Reviews for Little Eyes

by Samanta Schweblin

Kirkus
Copyright © Kirkus Reviews, used with permission.

A nuanced exploration of anonymous connection and distant intimacy in our heavily accessible yet increasingly isolated lives. Schweblin, a canny observer of both the better and less-savory angels of our nature, asks: Would you rather be a "keeper," inviting an unknown observer into your home to view your daily routines and private habits through the camera eyes of a "kentuki," a kind of fuzzy robot animal companion and the latest technocraze, or would you prefer to be a "dweller," the anonymous controller on the other end, rolling on little rubber wheels through the life of a stranger? Kentukis take the form of animals—crows, dragons, and most aptly, moles; they're slickly packaged, expensive, desirable, and have the capacity for only a single connection. We spy on a number of these transglobal connections, some brief, as with the Barcelona nursing home director who buys kentukis for his residents, while others span months and are followed throughout the book. One such relationship begins with a dweller in Lima, who displaces the maternal feelings she can't seem to connect to her adult son onto a young German woman, a keeper, whose abundant affection for her rabbit kentuki gives the Lima woman a sense of belonging.
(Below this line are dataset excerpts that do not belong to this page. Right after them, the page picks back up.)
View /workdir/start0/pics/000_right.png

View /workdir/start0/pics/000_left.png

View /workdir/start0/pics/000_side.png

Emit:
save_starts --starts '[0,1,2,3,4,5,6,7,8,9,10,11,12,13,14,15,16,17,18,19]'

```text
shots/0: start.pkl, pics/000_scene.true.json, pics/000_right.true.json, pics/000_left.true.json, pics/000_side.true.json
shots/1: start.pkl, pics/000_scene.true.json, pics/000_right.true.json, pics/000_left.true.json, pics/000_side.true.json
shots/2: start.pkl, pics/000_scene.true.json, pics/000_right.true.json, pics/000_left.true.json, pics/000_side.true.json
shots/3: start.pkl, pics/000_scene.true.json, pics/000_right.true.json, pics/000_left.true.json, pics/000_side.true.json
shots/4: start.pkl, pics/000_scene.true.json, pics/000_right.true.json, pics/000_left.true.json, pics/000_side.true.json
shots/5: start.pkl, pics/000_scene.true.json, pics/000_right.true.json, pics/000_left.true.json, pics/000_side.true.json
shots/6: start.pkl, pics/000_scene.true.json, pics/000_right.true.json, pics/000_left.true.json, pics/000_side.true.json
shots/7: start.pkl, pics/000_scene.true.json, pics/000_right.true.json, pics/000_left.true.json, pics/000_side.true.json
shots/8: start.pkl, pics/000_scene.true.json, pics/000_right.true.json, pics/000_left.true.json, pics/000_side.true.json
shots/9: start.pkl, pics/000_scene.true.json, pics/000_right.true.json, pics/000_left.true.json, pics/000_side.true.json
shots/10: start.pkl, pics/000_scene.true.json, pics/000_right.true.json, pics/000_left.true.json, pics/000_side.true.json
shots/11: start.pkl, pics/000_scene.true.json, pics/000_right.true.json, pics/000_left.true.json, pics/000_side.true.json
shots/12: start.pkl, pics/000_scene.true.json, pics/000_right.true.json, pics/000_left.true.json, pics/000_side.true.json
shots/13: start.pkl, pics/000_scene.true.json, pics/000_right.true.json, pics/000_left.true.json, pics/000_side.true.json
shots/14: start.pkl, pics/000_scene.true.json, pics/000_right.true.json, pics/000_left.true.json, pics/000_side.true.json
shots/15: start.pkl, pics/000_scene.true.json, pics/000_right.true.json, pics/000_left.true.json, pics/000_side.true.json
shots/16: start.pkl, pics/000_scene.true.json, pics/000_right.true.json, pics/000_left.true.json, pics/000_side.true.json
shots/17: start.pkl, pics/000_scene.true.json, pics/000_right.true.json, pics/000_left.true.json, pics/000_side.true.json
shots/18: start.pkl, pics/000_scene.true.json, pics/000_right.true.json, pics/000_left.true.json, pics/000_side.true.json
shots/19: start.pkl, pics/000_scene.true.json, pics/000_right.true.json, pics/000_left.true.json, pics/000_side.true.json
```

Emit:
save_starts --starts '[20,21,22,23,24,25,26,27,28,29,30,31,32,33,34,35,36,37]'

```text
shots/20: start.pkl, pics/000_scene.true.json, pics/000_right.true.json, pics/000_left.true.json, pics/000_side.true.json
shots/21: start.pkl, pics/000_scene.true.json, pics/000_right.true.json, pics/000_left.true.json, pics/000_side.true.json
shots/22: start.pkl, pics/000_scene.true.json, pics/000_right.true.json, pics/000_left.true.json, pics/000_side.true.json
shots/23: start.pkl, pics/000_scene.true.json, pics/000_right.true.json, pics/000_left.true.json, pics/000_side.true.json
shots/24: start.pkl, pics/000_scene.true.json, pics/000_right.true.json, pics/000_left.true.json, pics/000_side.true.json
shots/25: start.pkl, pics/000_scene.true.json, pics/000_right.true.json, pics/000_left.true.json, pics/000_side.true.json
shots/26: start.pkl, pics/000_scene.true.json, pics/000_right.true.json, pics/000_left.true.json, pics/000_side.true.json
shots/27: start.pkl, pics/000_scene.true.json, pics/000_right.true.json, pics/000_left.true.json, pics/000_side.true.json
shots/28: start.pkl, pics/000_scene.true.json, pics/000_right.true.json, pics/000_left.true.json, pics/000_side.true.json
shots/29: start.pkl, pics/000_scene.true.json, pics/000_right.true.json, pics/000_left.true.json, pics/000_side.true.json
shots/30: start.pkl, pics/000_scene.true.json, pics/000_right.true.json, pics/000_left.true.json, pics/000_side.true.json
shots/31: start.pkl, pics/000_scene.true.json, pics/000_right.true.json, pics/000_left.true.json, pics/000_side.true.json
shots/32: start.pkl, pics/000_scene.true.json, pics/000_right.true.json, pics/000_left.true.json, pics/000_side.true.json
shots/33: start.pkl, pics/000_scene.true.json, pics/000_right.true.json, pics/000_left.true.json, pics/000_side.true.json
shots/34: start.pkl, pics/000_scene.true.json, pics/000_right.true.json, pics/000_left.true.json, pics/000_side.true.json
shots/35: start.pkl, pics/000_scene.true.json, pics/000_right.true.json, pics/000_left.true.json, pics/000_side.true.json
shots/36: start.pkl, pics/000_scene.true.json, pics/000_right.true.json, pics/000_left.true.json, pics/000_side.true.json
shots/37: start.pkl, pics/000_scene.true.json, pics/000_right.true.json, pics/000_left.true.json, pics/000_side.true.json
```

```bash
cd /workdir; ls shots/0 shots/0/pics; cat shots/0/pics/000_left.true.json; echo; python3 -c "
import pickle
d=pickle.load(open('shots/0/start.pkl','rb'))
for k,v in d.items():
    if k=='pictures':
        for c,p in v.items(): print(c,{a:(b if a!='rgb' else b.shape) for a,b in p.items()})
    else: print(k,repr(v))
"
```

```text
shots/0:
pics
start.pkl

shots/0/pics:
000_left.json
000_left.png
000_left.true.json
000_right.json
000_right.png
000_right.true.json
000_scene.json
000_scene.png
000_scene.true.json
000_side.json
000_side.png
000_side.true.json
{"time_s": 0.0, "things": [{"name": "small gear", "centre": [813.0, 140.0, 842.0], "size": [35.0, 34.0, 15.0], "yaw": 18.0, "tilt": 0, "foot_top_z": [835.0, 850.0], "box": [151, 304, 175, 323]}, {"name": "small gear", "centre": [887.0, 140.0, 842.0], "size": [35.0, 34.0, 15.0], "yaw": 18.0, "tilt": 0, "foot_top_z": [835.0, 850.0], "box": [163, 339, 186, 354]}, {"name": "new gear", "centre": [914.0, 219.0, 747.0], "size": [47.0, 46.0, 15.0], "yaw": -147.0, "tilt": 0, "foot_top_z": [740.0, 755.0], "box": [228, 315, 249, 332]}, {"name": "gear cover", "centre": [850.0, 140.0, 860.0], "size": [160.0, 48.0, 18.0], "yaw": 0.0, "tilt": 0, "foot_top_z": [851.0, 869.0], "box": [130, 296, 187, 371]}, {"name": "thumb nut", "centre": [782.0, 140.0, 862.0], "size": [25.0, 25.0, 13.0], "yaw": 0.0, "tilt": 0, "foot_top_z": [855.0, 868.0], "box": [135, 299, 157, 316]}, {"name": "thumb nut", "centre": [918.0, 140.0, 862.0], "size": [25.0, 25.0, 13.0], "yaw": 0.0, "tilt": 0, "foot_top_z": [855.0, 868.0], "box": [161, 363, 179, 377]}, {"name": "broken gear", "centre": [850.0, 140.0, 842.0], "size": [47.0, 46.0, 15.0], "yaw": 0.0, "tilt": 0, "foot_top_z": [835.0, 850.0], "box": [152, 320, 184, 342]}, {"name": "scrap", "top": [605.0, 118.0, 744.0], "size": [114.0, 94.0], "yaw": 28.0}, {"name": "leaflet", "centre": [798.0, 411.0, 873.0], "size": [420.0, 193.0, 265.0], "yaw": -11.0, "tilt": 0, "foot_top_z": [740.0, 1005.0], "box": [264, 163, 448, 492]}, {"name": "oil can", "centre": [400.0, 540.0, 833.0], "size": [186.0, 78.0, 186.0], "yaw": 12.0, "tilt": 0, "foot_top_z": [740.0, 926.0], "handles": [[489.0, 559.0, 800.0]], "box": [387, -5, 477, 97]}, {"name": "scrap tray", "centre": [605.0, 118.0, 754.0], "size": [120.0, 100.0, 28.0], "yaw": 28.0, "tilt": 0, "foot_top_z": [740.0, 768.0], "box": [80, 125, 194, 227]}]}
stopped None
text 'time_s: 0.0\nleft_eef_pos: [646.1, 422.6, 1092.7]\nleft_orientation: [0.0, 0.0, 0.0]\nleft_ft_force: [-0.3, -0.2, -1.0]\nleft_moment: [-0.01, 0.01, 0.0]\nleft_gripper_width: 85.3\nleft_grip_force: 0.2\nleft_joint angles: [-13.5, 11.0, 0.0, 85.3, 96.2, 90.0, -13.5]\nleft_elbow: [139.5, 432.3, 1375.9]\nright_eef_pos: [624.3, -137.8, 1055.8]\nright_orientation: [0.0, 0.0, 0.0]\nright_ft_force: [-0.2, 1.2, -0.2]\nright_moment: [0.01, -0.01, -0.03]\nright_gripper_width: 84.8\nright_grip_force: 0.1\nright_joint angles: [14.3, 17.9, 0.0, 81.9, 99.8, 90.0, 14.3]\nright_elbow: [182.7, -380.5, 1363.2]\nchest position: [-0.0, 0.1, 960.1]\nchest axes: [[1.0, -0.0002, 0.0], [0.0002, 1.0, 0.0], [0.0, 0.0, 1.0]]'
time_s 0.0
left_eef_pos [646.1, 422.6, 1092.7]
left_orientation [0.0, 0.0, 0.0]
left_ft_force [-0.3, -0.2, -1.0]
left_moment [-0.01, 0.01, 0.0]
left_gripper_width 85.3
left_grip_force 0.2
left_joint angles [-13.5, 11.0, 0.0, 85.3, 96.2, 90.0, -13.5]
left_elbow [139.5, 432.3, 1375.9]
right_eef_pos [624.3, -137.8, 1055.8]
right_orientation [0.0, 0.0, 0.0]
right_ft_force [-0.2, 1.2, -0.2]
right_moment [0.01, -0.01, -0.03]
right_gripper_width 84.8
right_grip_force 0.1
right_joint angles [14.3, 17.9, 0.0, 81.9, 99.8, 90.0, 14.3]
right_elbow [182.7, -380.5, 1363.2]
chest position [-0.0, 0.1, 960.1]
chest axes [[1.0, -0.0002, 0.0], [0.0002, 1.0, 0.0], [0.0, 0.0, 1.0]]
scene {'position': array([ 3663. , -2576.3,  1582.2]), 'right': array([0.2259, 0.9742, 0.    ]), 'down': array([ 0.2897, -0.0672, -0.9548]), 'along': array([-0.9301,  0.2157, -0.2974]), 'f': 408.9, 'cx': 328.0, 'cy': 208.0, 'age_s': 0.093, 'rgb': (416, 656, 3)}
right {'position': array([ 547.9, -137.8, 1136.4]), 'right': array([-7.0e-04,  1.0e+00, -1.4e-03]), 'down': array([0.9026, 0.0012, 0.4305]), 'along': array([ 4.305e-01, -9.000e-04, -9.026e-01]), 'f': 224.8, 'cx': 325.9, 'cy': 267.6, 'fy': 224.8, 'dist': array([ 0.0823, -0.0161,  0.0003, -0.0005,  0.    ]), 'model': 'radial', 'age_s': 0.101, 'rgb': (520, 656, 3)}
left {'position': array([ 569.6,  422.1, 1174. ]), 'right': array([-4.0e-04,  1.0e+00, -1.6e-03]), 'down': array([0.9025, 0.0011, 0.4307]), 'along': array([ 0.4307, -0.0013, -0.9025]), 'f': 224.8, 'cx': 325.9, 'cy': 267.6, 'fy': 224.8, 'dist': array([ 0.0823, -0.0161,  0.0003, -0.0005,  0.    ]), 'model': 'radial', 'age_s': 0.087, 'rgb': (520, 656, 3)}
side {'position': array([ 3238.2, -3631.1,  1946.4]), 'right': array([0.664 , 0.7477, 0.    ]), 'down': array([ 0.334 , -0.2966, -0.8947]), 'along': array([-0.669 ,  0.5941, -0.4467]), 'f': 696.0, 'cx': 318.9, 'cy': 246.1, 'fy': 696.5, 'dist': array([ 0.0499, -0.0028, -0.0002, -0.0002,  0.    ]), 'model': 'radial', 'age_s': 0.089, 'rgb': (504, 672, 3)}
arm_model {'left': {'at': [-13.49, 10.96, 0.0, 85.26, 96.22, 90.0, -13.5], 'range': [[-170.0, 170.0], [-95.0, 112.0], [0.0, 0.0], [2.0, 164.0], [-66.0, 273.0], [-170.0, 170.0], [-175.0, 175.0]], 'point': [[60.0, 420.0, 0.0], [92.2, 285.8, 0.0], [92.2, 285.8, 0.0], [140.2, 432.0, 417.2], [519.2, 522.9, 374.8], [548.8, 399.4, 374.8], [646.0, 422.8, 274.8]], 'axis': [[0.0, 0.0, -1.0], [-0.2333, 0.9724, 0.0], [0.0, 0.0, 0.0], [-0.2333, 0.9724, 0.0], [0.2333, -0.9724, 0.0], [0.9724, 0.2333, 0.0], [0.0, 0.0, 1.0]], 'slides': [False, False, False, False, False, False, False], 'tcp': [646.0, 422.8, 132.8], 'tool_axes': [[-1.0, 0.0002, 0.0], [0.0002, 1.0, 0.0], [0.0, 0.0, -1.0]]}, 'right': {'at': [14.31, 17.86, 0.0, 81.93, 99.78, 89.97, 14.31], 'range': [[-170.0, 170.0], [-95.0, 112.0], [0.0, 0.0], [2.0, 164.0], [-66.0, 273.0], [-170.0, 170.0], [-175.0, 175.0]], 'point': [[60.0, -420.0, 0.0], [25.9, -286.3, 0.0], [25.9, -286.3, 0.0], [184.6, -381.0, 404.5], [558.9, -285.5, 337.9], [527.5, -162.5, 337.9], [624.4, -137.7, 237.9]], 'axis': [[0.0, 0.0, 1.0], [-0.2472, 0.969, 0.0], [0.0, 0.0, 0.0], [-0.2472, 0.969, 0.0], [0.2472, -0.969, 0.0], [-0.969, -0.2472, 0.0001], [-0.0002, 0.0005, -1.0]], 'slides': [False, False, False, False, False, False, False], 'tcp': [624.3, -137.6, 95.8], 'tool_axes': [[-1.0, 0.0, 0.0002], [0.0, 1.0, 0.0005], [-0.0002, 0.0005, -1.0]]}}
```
As happens with many new technologies we blithely attach to our lives, few users have really considered the potential consequences of the arrangement before entering into it. But everything imaginable happens through kentukis—adventure, love, rejection, extortion, exploitation, and even more inventive depravities. As the firecracker ending reminds us, with our real and virtual lives increasingly blurred, any one of those moments could be our own. Capacious, touching, and disquieting, this is not-so-speculative fiction for an overnetworked and underconnected age. Copyright © Kirkus Reviews, used with permission.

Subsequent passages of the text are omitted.